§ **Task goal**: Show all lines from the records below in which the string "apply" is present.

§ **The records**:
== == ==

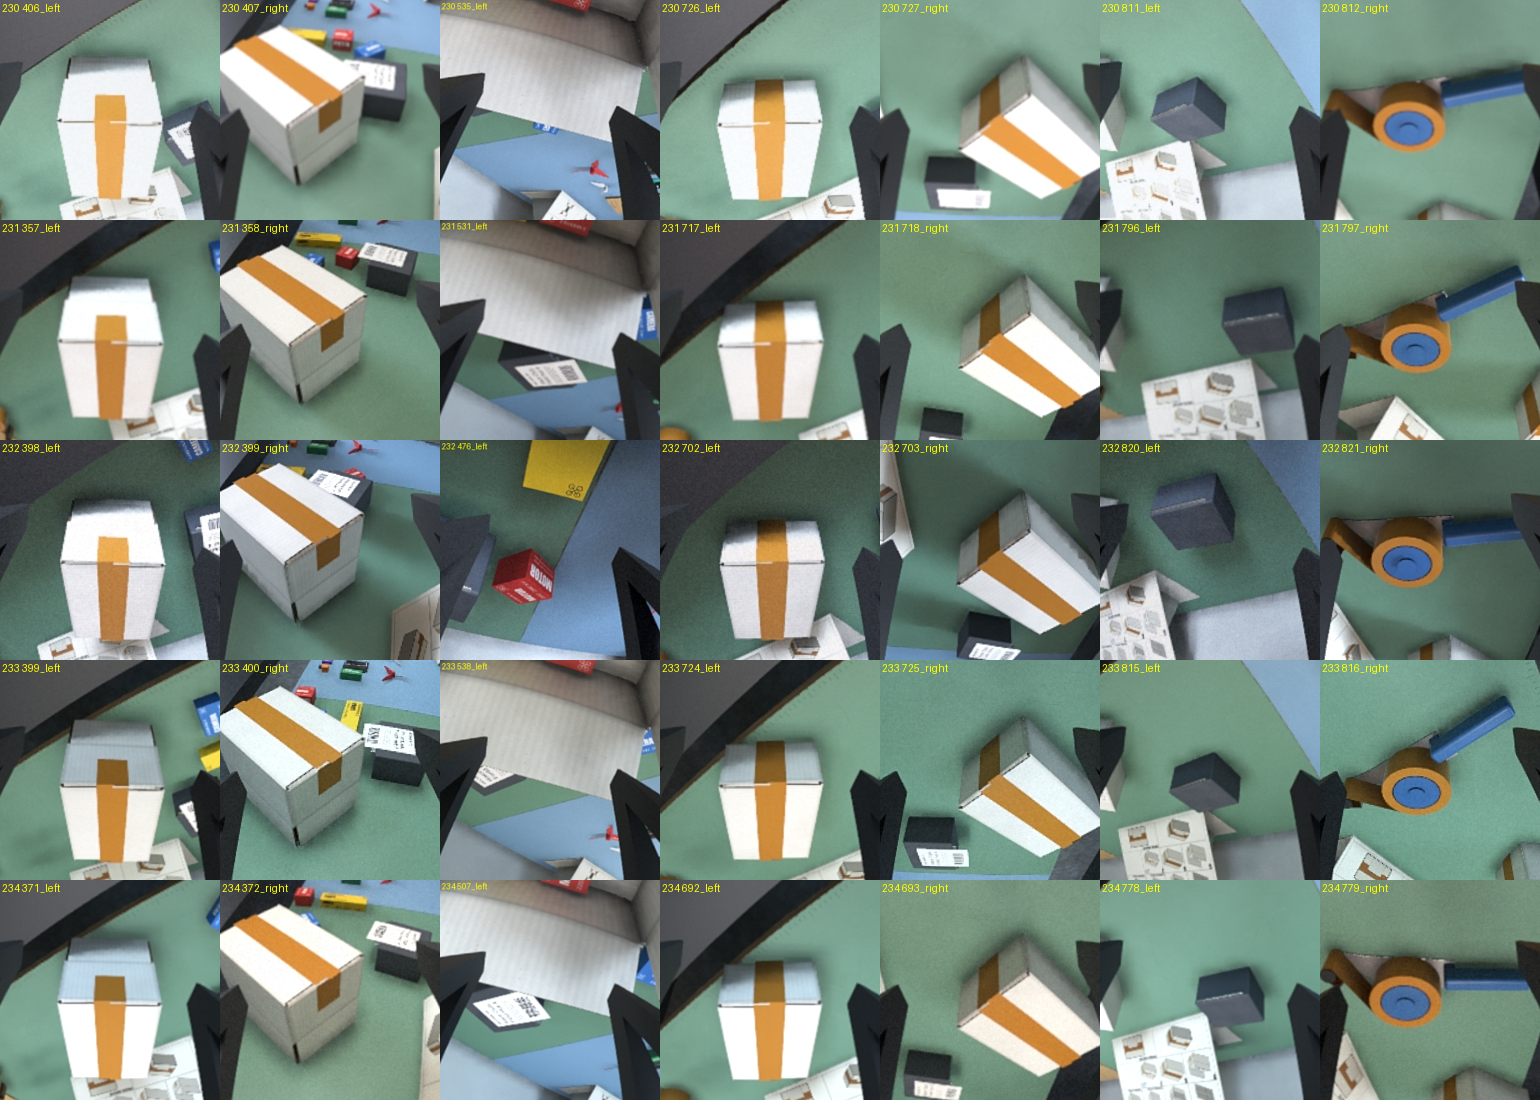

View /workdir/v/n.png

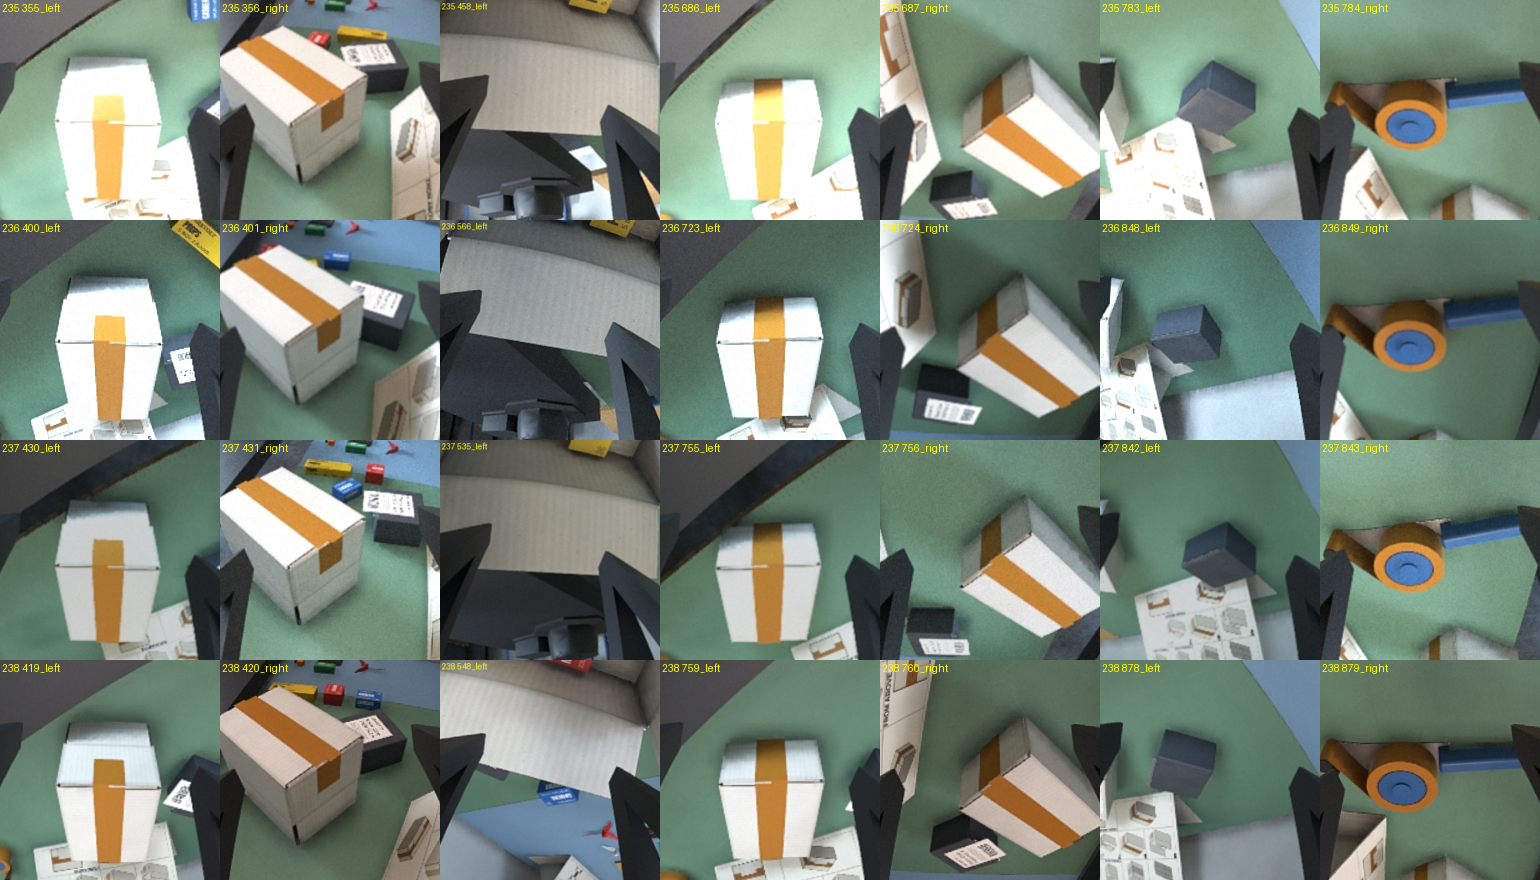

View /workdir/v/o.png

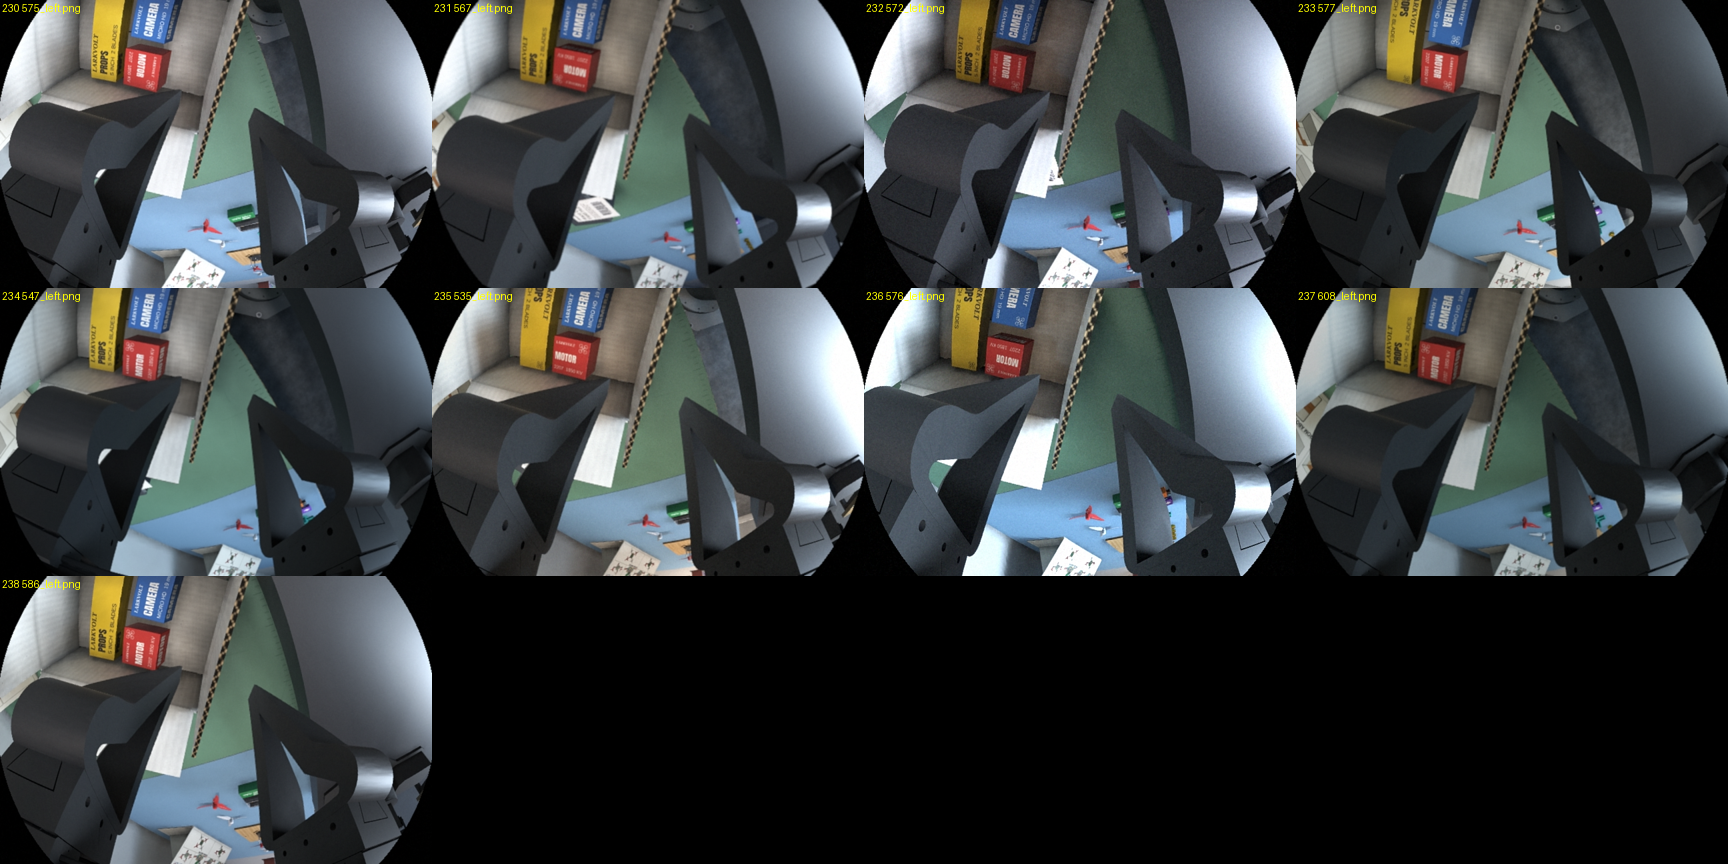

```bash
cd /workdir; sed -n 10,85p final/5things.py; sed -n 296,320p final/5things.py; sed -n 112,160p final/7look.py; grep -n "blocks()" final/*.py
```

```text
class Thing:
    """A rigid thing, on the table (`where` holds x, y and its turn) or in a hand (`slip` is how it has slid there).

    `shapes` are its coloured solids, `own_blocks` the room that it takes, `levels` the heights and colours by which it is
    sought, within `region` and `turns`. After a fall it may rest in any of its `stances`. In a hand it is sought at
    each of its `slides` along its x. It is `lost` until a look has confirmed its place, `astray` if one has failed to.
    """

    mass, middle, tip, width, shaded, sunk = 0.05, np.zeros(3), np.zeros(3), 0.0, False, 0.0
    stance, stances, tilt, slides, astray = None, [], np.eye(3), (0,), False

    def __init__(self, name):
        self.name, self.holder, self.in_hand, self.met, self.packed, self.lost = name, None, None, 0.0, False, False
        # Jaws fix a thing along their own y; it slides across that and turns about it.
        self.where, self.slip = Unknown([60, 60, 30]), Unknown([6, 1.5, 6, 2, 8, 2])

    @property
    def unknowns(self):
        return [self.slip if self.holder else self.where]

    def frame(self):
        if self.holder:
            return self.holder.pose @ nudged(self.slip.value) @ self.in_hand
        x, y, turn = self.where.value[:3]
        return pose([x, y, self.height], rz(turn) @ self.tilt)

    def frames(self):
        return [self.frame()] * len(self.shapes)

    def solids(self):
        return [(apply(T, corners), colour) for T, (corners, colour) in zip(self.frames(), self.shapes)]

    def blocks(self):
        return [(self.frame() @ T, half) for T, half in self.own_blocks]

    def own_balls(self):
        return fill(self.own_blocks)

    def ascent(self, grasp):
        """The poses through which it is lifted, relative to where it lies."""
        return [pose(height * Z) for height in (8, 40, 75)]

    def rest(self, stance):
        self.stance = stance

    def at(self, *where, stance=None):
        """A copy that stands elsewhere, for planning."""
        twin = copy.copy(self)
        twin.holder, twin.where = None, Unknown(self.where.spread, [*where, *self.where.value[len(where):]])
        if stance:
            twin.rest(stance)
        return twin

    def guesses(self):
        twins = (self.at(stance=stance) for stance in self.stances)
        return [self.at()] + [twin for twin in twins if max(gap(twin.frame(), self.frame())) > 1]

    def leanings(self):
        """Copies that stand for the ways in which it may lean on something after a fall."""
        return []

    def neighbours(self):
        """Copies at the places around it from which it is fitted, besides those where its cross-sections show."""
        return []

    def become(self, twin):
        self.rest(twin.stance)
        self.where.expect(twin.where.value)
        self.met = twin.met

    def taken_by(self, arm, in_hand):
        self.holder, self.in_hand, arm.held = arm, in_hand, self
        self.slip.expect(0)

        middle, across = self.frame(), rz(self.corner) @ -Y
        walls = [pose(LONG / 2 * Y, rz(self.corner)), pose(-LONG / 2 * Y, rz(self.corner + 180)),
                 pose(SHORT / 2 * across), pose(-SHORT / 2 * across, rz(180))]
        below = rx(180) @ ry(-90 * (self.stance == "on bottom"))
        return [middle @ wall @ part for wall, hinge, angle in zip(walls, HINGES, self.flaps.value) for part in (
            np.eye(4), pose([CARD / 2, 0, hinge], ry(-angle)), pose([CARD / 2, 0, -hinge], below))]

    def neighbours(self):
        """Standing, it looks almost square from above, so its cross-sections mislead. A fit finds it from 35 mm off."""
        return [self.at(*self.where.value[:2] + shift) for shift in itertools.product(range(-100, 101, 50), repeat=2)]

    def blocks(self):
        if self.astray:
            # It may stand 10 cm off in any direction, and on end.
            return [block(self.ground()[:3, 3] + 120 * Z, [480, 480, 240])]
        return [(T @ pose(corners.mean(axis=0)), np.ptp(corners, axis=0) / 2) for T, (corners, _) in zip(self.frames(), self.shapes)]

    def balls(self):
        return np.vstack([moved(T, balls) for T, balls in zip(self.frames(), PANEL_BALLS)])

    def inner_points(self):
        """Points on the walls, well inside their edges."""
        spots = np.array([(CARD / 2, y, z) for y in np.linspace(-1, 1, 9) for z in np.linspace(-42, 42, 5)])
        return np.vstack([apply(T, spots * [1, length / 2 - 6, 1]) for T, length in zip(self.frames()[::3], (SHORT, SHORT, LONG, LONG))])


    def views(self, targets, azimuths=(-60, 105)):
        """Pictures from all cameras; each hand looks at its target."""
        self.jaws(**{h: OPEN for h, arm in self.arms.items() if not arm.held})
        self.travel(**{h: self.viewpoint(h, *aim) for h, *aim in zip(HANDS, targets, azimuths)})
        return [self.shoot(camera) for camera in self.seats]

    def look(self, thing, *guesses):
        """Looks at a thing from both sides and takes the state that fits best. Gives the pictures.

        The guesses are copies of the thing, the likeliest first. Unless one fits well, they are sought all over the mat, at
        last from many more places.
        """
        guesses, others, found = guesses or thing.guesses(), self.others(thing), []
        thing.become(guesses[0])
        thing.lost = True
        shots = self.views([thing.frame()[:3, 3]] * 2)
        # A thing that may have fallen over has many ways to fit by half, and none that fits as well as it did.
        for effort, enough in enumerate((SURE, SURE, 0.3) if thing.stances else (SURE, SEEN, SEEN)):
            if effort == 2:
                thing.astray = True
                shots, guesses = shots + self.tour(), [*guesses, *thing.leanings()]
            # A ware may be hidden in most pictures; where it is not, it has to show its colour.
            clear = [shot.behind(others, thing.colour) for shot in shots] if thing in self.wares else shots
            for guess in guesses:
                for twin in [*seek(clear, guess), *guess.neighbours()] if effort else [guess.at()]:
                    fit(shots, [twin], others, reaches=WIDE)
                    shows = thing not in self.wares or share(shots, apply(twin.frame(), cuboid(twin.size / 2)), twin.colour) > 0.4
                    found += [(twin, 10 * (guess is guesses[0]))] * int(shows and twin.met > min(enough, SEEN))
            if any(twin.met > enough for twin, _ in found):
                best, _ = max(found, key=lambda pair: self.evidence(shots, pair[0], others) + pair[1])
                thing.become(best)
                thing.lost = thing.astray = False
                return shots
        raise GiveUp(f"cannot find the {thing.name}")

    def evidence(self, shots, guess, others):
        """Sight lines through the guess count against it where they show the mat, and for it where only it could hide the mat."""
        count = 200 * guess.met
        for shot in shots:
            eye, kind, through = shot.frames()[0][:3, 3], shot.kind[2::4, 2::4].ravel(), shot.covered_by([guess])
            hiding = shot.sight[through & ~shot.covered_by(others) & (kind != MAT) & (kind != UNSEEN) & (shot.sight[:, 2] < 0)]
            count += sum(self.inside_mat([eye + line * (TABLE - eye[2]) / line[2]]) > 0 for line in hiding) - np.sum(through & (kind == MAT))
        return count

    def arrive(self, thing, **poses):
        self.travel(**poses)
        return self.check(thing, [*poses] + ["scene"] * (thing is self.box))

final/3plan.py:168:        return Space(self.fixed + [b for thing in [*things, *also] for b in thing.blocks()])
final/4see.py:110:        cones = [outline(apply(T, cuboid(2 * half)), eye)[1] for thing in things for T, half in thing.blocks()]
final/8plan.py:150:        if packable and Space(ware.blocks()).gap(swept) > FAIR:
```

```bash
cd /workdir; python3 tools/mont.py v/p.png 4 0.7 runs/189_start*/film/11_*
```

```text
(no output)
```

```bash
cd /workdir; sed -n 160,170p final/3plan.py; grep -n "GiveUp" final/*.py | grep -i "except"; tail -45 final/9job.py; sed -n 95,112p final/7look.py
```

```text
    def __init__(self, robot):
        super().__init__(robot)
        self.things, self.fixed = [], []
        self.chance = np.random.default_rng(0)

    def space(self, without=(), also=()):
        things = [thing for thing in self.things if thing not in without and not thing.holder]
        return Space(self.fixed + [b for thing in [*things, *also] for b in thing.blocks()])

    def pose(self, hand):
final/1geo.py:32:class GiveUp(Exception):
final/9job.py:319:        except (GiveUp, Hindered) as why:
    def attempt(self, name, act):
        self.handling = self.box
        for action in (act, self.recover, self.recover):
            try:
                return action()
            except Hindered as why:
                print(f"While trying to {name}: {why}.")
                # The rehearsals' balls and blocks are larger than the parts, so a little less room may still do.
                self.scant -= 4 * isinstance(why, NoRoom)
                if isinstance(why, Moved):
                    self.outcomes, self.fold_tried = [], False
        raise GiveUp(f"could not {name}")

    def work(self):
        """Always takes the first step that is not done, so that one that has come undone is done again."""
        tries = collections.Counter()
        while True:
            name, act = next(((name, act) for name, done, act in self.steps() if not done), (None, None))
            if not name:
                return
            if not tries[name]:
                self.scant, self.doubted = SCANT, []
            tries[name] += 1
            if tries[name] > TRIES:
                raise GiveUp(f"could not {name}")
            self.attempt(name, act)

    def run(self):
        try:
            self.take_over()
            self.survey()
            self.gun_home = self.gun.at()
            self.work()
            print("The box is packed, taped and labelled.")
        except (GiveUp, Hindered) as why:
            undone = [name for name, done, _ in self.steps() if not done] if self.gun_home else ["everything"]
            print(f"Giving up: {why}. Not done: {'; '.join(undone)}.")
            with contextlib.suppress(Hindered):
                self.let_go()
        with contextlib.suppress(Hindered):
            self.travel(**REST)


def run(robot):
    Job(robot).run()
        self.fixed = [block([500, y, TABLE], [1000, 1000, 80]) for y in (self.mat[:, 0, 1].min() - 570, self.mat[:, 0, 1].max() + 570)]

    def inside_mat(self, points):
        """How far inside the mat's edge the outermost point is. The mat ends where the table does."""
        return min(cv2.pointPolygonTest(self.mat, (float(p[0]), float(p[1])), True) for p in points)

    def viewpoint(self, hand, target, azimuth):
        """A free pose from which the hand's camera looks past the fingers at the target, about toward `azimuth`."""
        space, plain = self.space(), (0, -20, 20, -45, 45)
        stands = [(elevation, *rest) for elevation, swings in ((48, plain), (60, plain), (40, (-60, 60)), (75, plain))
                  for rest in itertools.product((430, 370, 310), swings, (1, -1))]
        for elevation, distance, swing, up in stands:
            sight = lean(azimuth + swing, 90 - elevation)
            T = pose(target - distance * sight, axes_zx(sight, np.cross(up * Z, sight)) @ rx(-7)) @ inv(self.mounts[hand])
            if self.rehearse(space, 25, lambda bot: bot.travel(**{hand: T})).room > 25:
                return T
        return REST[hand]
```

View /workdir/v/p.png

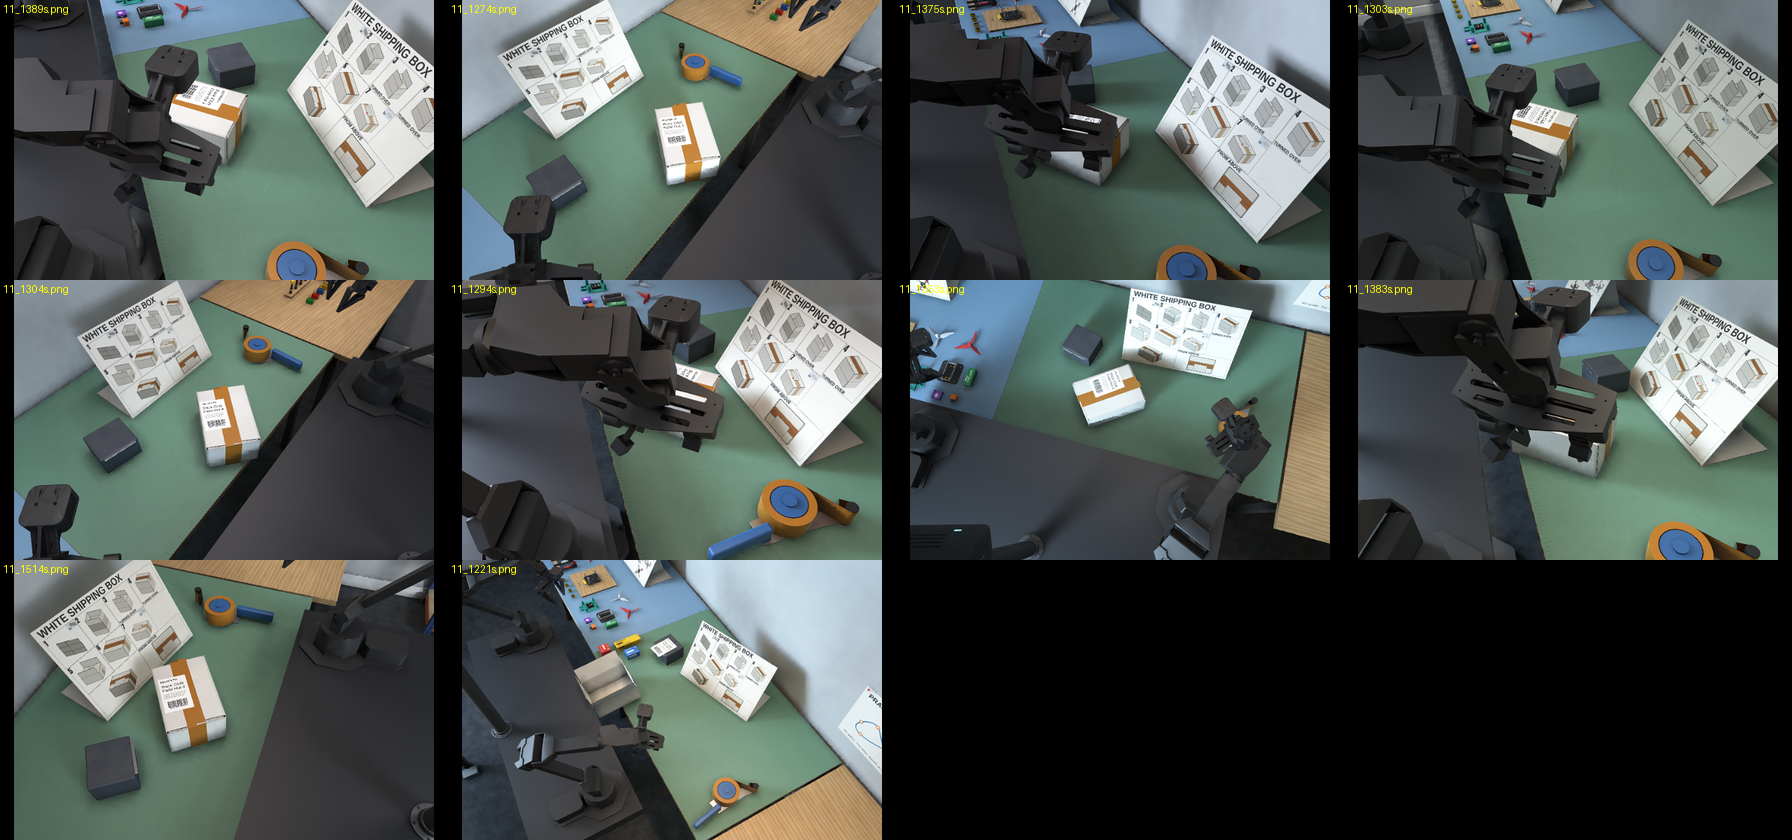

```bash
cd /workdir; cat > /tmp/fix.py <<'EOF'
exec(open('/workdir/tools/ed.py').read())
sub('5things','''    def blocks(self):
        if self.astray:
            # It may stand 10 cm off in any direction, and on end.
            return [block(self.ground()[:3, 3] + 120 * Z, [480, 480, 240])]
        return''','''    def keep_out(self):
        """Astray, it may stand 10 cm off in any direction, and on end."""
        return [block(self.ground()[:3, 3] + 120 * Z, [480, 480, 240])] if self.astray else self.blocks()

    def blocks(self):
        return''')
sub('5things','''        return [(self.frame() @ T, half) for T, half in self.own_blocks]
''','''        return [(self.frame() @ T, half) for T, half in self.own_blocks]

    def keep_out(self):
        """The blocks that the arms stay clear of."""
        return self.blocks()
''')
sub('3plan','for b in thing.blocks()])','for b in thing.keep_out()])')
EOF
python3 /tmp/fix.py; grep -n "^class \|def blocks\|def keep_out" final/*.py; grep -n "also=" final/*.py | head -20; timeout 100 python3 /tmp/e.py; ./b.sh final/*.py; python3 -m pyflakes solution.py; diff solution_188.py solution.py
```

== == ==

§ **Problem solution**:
        return [(apply(T, corners), colour) for T, (corners, colour) in zip(self.frames(), self.shapes)]
        return np.vstack([apply(T, spots * [1, length / 2 - 6, 1]) for T, length in zip(self.frames()[::3], (SHORT, SHORT, LONG, LONG))])
                    shows = thing not in self.wares or share(shots, apply(twin.frame(), cuboid(twin.size / 2)), twin.colour) > 0.4
final/4see.py:110:        cones = [outline(apply(T, cuboid(2 * half)), eye)[1] for thing in things for T, half in thing.blocks()]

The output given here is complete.